Teachers, regardless of their own accent and cultural heritage, are expected to model SSE in the classroom. In my classes in Manchester, I was forever feeling I had to correct verbal and written Mancunian-isms like "can I go toilet?" or "I went town with Mum last weekend" into so-called proper English because of the expectations set. One day a lad in my class who was a pretty shrewd (if awkward) character to deal with stopped me dead in my tracks when he said: "Mr Goodfellow, how come you tell me it’s wrong to say, ‘can I go toilet?’ when my dad says it, and my grandad says it?" And I got it. I got the fact that the way members of a family speaks to each other, the way a person thinks is their cultural heritage. Poetry allows that voice to speak.
I understand the curriculum, and how narrow and joyless the writing curriculum, in particular, has become — and how much pressure teachers are under to get children writing in a certain way in order to satisfy curriculum and assessment targets. This has nothing to do with a teacher’s level of experience. This is to do with an outdated curriculum, which marginalises creativity in writing in favour of a checklist of grammatical conventions and devices that can be learnt by rote in order to create ’good writers’. We may now have a new government, who are prioritising a review of the curriculum, but teachers and SLTs still have their hands tied by the current testing and Ofsted-fearing climate.
I really believe that poetry can put the voices of the community right at the heart of the curriculum
Poetry is different. Nobody can hang age-related expectations on it. In my opinion, poetry is the only area within the current curriculum where teachers can facilitate creativity in a way that allows children the space to write about their own thoughts, feelings and experiences – and to do it, should they choose to, in their own voice. I really believe that poetry can put the voices of the community right at the heart of the curriculum. When writing my verse novel The Final Year, I wanted to represent the accents and dialect I heard growing up in Greater Manchester and also as a teacher in East Manchester. My main character, Nate, and his family and friends’ voices represent this area and I wanted to ensure this came through on the page. So, I made careful choices in the language I chose and used to reflect this. I hope the book is a place where many children can see echoes of their own language, but also that other ways of speaking are equally valid and valuable.

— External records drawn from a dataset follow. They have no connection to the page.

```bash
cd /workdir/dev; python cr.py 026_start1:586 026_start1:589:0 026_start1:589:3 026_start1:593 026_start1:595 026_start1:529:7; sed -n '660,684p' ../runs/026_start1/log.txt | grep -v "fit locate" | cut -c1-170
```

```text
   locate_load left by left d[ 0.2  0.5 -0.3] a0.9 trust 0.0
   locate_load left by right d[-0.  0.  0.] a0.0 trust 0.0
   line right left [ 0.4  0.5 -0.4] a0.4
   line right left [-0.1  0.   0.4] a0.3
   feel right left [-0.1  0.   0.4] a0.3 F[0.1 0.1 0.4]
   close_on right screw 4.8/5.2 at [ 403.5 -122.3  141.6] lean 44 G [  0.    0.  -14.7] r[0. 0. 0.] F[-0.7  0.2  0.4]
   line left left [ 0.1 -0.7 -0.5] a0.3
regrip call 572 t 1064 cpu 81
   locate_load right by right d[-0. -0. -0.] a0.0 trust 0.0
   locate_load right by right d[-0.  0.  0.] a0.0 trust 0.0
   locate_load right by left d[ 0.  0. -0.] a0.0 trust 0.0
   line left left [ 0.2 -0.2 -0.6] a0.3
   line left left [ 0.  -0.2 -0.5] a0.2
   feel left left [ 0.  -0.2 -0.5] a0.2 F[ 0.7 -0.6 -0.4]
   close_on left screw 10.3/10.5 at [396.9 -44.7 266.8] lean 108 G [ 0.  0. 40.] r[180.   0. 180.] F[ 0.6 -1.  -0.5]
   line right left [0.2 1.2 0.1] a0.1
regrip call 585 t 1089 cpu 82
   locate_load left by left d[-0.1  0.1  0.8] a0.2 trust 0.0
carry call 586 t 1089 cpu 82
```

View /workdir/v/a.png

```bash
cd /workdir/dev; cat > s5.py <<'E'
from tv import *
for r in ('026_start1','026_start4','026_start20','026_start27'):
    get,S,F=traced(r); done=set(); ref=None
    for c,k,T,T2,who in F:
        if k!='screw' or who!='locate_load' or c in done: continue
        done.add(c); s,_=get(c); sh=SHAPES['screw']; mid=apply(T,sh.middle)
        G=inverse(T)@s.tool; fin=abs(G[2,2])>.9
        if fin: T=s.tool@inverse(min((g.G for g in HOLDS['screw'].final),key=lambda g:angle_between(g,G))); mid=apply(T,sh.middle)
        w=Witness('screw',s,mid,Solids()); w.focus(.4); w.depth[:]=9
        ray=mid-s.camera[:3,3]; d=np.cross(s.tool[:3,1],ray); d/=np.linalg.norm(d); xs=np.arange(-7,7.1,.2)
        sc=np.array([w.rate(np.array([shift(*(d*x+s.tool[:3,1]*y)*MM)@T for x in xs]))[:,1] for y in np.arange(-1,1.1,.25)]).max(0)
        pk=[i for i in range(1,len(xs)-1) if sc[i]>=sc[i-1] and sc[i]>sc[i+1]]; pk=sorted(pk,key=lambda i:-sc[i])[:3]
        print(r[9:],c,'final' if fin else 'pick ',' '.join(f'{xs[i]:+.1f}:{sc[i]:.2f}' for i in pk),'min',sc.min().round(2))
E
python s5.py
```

It’s crucial that children, young people and educators are introduced to poets. Because poets can expose children to a range of languages, accents and dialects and show that there are many different ways of speaking and recording spoken language to reflect the language and dialect of the speaker, as a clear way to say: "This is who I am, and this is how I choose to express myself." They need to see and hear poets like Benjamin Zephaniah, Valerie Bloom, Liz Berry, Ian McMillan and Nikita Gill and to read their work on the page to see that language is a crucial part of our identity; and that poetry is not only a place and space to experience a variety of voices, but that they too can write in their voices about the things that matter to them.
Michael Rosen has long talked about poetry being a carrier of culture and a means by which children can establish who they are. Seeing themselves reflected in the voices, languages and identities of practicing poets and being able to put themselves, their language and their lives onto the page in their own writing, in the way Nate does in The Final Year, enables young people to explore parts of themselves; who they are and aspects of their culture that they may not have the chance to do anywhere else in the curriculum. This is why poetry matters.